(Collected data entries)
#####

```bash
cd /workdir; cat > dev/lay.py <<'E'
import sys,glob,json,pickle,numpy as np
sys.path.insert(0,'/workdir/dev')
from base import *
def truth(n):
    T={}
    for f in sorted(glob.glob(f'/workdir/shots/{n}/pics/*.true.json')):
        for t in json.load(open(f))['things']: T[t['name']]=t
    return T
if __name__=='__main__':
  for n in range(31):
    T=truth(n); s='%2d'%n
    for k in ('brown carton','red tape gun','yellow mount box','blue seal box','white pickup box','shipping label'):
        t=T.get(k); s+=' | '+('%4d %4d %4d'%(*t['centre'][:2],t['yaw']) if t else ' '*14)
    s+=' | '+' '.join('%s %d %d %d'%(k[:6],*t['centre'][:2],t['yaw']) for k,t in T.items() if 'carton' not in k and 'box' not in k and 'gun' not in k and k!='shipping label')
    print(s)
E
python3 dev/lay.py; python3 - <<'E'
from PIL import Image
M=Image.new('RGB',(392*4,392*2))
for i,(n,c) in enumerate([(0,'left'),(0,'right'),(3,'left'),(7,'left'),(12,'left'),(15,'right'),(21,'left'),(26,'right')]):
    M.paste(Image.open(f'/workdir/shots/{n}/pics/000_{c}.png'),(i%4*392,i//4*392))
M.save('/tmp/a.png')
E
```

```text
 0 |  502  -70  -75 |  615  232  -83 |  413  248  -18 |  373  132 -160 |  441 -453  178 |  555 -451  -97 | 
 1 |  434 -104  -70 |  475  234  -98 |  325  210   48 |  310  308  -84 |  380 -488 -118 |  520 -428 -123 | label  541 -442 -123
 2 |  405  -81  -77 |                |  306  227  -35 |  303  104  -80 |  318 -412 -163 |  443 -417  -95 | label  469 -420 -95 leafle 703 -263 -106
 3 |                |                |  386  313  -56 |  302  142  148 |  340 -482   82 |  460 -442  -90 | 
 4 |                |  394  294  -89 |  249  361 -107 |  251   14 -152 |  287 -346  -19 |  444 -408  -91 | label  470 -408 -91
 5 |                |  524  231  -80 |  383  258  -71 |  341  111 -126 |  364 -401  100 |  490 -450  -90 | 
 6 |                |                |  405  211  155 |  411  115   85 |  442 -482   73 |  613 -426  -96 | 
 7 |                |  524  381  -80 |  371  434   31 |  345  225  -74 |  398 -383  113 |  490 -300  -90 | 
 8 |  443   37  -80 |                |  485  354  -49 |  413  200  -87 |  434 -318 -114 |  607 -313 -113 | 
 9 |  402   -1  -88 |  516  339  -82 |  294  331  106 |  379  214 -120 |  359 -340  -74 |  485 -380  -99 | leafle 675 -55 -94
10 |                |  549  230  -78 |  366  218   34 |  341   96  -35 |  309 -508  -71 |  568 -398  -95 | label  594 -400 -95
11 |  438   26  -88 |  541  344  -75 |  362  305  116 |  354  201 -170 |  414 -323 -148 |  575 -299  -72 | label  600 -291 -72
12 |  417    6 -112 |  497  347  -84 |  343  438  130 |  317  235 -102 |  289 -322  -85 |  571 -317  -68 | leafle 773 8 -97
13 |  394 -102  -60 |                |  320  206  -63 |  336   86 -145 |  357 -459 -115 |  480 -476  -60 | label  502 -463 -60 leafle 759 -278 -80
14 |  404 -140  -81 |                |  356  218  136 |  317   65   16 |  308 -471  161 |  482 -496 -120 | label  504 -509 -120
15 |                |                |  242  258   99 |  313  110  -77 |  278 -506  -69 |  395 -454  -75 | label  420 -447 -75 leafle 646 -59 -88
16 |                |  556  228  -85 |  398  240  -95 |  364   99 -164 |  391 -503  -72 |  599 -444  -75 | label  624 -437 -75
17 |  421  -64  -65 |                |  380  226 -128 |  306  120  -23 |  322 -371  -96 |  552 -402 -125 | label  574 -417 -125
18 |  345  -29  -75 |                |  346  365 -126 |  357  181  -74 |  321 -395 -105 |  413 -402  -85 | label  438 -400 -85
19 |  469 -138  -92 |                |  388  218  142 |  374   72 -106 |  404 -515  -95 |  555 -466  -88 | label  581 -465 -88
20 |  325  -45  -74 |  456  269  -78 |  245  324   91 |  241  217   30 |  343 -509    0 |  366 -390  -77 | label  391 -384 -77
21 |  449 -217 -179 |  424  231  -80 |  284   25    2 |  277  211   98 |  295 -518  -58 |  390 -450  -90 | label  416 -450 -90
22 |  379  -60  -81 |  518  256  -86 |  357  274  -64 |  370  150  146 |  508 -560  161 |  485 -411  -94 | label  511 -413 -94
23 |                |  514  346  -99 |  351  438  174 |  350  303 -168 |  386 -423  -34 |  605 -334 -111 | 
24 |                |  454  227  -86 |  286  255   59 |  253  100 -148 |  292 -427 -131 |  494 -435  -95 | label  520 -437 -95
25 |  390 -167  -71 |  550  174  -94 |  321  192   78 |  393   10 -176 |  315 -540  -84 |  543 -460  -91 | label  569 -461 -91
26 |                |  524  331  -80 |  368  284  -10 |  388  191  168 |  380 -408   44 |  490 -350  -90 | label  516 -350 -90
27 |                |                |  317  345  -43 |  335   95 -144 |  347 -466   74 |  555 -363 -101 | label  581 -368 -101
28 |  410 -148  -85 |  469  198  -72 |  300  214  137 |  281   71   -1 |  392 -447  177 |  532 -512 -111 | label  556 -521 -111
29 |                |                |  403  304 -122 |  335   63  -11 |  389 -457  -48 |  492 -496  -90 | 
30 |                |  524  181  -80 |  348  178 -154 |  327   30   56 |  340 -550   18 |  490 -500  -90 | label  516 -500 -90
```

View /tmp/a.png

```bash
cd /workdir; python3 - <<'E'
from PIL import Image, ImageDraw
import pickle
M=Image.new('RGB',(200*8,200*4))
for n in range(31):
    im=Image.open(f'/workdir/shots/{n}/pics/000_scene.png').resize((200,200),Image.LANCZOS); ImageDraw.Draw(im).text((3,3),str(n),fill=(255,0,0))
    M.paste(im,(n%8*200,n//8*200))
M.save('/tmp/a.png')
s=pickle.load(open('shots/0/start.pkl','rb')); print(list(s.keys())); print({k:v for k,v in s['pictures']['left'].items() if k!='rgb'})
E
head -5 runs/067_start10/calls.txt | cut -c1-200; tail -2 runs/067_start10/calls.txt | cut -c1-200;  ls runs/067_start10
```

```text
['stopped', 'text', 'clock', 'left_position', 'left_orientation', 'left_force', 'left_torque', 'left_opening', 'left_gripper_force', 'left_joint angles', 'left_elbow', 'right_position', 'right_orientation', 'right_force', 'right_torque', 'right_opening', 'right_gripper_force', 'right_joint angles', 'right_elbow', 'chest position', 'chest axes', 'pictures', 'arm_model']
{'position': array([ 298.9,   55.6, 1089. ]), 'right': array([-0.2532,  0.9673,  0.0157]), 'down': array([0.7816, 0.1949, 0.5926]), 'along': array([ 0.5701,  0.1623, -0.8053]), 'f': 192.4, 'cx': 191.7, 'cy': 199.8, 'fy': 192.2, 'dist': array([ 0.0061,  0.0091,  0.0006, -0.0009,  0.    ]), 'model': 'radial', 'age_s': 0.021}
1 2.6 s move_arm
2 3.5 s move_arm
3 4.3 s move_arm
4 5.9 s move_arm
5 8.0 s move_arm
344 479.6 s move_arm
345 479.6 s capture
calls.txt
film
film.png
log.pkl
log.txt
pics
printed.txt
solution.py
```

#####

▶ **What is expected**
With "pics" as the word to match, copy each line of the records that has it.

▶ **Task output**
    for f in sorted(glob.glob(f'/workdir/shots/{n}/pics/*.true.json')):
    M.paste(Image.open(f'/workdir/shots/{n}/pics/000_{c}.png'),(i%4*392,i//4*392))
    im=Image.open(f'/workdir/shots/{n}/pics/000_scene.png').resize((200,200),Image.LANCZOS); ImageDraw.Draw(im).text((3,3),str(n),fill=(255,0,0))
pics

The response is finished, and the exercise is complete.